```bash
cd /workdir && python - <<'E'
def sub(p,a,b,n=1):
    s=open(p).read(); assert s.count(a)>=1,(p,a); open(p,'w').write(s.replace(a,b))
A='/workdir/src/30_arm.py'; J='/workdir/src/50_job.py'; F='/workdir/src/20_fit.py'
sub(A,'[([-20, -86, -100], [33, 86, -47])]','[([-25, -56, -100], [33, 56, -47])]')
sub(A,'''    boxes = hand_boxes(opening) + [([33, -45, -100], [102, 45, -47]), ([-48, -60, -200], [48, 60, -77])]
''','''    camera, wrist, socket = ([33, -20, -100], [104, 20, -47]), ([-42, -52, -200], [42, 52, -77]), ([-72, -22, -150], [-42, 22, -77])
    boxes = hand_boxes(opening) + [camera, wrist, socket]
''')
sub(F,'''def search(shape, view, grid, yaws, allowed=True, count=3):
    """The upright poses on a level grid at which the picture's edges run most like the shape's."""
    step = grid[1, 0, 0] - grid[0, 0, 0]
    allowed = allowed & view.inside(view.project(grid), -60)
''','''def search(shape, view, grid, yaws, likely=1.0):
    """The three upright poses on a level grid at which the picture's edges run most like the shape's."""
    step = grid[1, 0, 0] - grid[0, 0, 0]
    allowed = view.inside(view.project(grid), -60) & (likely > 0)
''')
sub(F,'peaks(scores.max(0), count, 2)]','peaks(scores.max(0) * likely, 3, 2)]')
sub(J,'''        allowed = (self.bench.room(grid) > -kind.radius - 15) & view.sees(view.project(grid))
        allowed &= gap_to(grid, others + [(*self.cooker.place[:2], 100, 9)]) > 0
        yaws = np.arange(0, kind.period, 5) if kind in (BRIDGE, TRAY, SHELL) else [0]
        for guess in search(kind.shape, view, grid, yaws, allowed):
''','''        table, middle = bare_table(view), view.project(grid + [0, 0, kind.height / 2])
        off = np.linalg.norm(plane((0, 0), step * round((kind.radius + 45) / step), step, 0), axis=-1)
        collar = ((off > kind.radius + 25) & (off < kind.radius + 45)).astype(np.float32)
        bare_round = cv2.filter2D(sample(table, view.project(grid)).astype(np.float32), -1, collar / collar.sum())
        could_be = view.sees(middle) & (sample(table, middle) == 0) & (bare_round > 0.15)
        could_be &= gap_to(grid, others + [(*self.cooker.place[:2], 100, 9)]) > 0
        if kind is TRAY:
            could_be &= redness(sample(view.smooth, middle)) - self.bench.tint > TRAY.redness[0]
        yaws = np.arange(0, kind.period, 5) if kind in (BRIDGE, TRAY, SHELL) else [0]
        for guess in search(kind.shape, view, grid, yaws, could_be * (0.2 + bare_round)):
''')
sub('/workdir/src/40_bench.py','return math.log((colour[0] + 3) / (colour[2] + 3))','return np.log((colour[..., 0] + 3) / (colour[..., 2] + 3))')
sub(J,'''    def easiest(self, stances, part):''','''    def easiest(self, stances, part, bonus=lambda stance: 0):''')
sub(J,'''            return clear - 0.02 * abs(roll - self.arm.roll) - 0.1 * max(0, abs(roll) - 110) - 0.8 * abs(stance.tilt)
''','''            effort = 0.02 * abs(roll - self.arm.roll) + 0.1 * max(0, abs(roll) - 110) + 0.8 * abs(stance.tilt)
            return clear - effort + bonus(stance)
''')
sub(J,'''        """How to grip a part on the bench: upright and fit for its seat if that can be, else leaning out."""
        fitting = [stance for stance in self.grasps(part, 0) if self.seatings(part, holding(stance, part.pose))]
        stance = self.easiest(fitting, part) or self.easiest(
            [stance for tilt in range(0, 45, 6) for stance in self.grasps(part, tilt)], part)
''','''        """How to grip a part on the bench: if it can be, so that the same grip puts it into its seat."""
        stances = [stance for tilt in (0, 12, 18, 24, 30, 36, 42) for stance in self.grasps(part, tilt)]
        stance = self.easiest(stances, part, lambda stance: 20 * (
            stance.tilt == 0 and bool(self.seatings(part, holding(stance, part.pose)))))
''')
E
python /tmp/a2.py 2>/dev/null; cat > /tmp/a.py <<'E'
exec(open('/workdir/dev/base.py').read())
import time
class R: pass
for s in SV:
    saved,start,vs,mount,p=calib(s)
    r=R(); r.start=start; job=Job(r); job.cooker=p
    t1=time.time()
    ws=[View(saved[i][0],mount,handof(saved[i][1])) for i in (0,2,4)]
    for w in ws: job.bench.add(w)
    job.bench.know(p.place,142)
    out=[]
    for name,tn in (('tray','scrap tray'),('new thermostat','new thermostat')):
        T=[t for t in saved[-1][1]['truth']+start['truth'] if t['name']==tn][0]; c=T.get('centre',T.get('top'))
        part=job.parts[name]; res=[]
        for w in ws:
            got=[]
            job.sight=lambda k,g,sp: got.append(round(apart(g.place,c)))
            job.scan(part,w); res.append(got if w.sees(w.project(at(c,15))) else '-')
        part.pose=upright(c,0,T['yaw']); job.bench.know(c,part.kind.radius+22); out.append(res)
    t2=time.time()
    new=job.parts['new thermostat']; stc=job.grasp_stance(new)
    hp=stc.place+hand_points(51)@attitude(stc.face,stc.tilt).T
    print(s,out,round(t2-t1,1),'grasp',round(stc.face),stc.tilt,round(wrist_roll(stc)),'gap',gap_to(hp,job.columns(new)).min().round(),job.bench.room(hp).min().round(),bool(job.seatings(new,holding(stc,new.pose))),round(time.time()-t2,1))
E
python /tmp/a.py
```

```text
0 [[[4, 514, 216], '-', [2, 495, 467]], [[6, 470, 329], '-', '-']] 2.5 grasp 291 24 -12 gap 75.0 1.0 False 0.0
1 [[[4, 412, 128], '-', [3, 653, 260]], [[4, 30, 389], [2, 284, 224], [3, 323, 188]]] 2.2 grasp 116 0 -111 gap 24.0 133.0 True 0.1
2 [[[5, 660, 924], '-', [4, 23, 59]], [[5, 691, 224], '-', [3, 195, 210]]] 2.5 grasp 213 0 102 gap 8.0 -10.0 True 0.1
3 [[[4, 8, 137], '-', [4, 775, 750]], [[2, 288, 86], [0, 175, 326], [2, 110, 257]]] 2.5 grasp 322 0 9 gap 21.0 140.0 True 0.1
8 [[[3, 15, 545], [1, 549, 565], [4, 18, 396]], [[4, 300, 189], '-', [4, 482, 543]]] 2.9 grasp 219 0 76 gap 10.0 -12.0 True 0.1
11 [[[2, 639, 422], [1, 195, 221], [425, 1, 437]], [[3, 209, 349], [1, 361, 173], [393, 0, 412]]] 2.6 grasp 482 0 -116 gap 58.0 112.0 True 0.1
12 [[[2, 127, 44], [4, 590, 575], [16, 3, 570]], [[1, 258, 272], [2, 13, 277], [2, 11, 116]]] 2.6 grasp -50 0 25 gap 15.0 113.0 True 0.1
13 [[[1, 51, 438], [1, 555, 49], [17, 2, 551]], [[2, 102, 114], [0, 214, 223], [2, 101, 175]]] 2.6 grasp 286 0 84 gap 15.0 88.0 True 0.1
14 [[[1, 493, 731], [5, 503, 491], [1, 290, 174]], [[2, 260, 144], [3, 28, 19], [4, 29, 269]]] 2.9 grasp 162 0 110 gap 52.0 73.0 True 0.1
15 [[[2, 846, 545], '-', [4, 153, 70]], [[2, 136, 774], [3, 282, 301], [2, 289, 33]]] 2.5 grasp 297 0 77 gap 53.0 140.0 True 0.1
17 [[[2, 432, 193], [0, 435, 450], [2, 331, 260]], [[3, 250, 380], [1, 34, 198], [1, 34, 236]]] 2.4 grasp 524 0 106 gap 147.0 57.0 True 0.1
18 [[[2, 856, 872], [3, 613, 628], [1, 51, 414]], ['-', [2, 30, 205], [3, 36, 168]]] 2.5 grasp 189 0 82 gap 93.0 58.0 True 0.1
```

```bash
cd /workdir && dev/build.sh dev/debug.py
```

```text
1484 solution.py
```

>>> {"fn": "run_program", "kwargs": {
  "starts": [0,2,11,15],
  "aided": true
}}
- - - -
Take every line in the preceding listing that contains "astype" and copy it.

        collar = ((off > kind.radius + 25) & (off < kind.radius + 45)).astype(np.float32)
        bare_round = cv2.filter2D(sample(table, view.project(grid)).astype(np.float32), -1, collar / collar.sum())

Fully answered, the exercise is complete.